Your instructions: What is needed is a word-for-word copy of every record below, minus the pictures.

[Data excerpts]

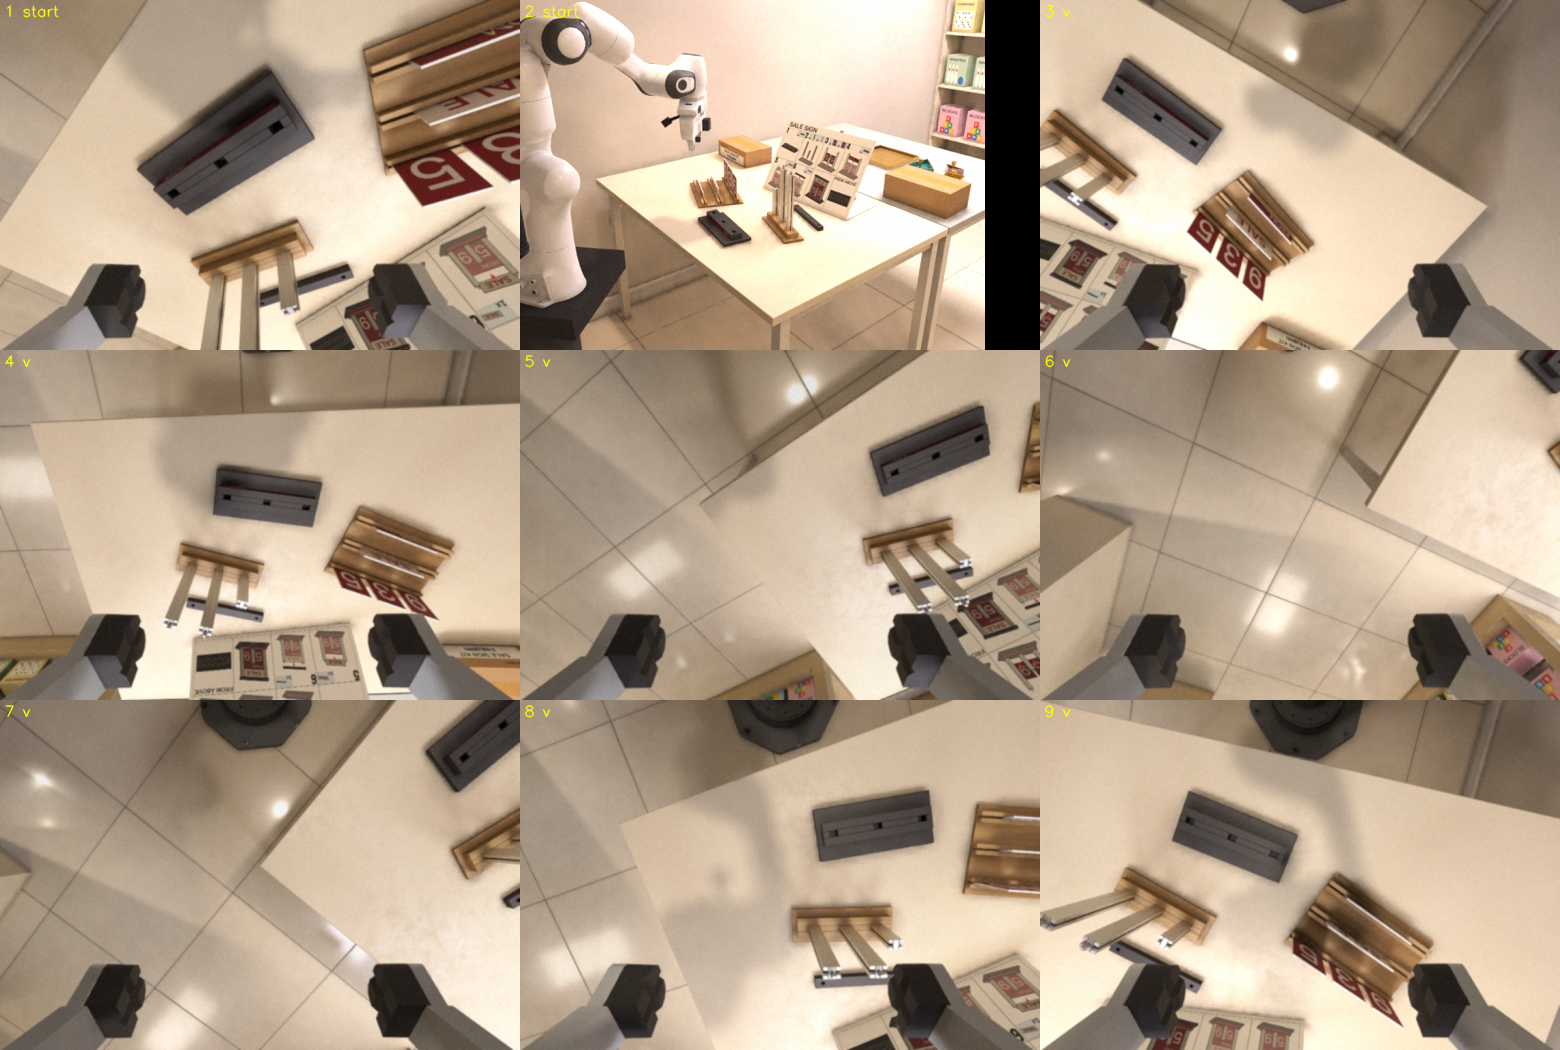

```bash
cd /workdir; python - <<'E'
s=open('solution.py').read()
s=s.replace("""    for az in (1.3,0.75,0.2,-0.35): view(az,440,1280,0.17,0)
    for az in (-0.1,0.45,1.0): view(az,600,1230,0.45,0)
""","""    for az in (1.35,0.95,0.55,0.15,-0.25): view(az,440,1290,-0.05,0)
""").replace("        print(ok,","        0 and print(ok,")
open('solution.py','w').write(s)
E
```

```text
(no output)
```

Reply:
```bash
cd /workdir; python - <<'E'
s=open('solution.py').read()
s=s.replace("""    for az in (1.3,0.75,0.2,-0.35): view(az,440,1280,0.17,0)
    for az in (-0.1,0.45,1.0): view(az,600,1230,0.45,0)
""","""    for az in (1.35,0.95,0.55,0.15,-0.25): view(az,440,1290,-0.05,0)
""").replace("        print(ok,","        0 and print(ok,")
open('solution.py','w').write(s)
E
```

```text
(no output)
```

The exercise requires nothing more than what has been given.